Assuming without inquiry that, as the plaintiff claims, the rights of the parties are exactly the same as they would be if the defendant instead of acting through the agency of the A. S. B. Co. had himself instituted and prosecuted to judgment the suit in Illinois, and had directly and personally received the money, the action cannot be maintained. The satisfaction of a creditor's demand against an insolvent debtor by the operation of the law of this state (Hurlbutt v. Currier, ante, p. 94) or of any other state, without the debtor's co-operation or consent, cannot be a wrongful preference or payment. The exercise of a right which the law gives cannot be unlawful. The statute of insolvency has no extra-territorial force. It could neither dissolve the defendant's lien obtained by his action in Illinois upon the Laconia company's property there found, nor afford any objection to the prosecution of the suit to final judgment. Sturtevant v. Armsby Co., 66 N.H. 557, and cases cited; Barth v. Backus,140 N.Y. 230.

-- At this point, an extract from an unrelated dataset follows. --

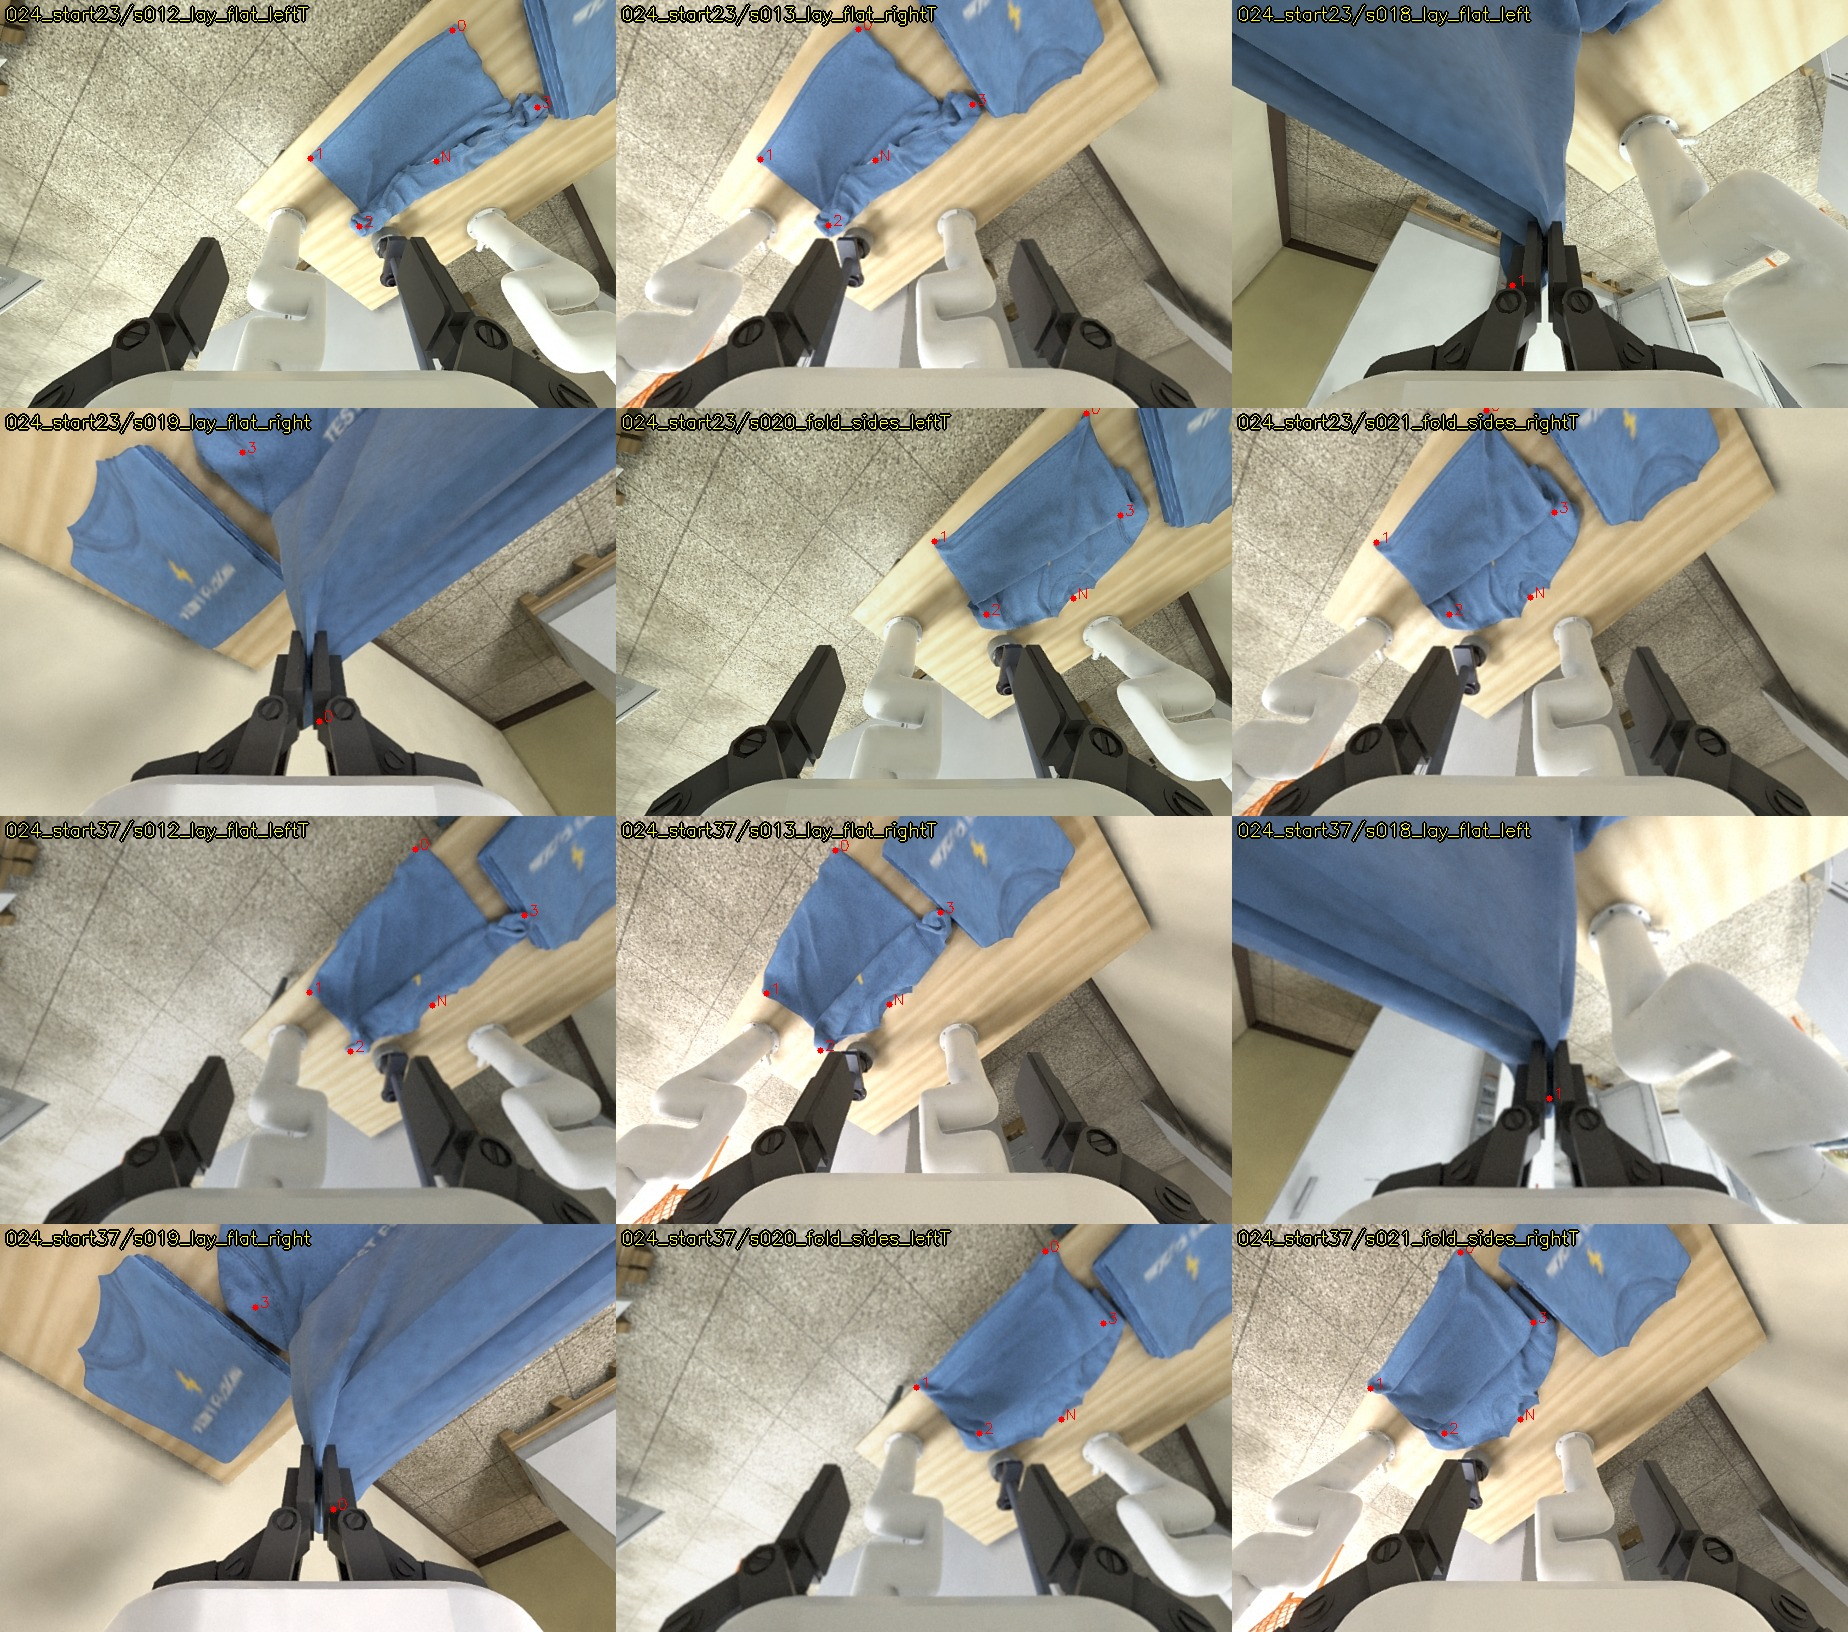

By that judgment the defendant's title to the money is conclusively established. Lawrence v. Batcheller, 131 Mass. 504; Proctor v. Bank, 159. Mass. 223; Marine Credit Co. v. Hunter, L. R. 3 Ch. 479. There is no statute making the title so acquired voidable by the assignee, if such a statute could be constitutionally enacted by a state legislature. The question whether the *Page 483 prosecution of the Illinois suit might or would upon seasonable application have been enjoined (Dehon v. Foster, 4 Allen 545, — S.C., 7 Allen 57; Cole v. Cunningham, 133 U.S. 107) is not raised.
Judgment for the defendant.
PARSONS, J., did not sit: the others concurred.